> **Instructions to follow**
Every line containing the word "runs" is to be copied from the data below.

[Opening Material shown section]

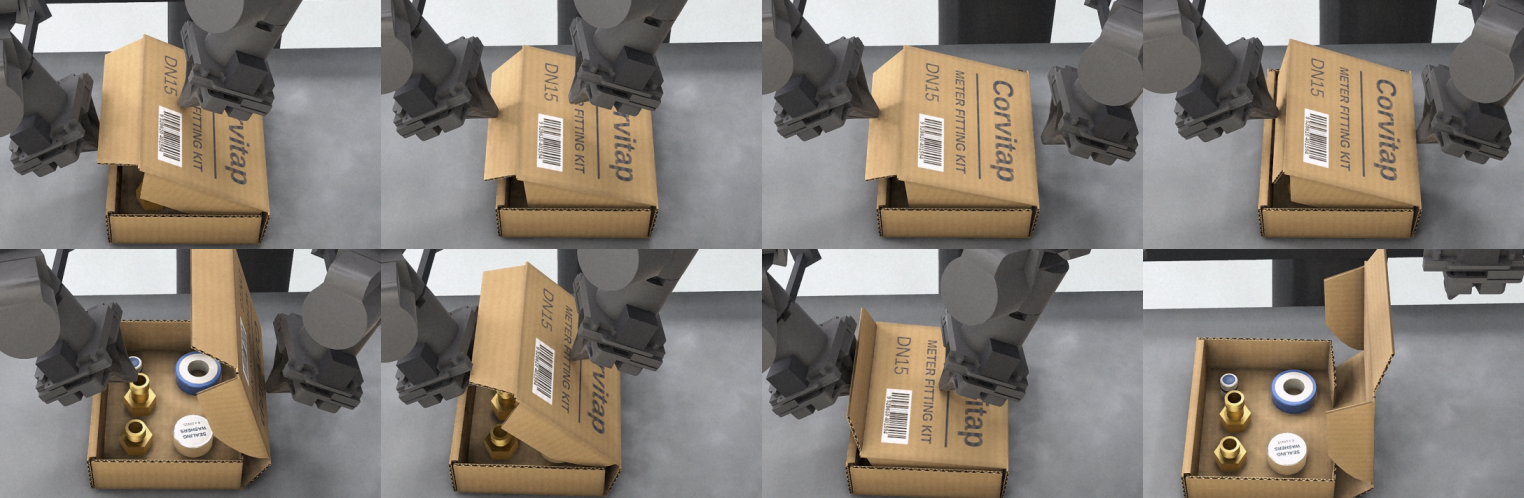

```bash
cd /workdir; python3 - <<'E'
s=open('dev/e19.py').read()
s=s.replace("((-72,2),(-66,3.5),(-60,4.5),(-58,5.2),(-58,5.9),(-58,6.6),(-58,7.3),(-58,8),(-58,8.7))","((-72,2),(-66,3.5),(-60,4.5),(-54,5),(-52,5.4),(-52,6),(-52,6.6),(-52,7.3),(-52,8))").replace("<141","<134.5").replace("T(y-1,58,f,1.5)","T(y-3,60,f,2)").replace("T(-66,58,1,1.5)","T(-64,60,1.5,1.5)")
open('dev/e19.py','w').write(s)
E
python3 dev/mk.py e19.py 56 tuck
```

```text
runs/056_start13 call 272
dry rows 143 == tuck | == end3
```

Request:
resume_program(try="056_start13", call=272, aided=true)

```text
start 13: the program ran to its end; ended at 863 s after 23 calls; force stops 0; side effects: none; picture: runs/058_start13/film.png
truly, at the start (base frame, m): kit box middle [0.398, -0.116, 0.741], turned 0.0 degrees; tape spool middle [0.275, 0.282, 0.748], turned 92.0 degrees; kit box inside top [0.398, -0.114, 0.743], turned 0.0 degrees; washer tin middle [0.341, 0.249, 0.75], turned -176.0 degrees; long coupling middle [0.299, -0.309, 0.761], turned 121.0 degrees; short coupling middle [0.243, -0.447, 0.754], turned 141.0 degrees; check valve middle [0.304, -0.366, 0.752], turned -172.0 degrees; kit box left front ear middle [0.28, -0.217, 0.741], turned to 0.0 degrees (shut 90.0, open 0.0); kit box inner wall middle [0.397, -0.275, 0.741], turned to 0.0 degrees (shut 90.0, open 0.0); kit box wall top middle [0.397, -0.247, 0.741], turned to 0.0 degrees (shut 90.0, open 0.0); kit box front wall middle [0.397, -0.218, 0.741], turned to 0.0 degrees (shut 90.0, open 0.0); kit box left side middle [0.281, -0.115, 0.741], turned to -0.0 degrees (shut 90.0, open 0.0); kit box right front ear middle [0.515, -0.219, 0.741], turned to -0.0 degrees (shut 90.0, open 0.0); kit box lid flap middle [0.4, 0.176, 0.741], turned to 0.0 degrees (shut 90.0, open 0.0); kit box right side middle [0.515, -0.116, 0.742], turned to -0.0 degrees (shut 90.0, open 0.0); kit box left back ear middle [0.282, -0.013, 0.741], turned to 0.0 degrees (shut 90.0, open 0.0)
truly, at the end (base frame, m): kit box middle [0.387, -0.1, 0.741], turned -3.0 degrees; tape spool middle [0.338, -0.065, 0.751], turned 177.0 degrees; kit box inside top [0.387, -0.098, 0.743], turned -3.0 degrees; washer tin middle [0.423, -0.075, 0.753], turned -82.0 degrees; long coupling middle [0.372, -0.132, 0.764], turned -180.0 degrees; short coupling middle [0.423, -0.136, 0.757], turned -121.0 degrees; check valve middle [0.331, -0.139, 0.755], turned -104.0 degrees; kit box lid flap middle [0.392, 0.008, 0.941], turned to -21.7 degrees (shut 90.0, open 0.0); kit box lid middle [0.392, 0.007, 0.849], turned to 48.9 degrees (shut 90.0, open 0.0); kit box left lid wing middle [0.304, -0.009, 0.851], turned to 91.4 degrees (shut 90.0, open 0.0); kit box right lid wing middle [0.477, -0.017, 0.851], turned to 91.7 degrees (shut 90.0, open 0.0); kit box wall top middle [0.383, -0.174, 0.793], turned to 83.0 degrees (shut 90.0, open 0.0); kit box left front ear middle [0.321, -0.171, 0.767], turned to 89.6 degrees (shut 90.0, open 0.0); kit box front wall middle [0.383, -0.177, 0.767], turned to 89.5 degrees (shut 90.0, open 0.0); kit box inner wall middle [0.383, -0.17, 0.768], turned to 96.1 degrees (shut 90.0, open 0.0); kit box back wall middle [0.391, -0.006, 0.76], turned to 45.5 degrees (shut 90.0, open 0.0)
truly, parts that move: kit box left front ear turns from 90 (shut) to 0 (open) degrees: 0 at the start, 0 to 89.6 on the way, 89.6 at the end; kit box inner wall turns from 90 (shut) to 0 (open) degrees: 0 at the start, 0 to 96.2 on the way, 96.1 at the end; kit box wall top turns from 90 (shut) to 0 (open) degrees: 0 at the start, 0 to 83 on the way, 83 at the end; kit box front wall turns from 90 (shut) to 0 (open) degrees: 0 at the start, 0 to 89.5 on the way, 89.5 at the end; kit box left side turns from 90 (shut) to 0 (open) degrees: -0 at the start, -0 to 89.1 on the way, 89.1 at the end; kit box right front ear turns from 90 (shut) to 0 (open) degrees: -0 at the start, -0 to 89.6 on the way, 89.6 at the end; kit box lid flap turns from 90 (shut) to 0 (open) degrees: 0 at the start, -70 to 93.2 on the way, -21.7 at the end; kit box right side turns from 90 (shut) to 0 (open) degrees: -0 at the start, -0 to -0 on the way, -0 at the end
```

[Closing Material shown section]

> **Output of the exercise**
runs/056_start13 call 272
start 13: the program ran to its end; ended at 863 s after 23 calls; force stops 0; side effects: none; picture: runs/058_start13/film.png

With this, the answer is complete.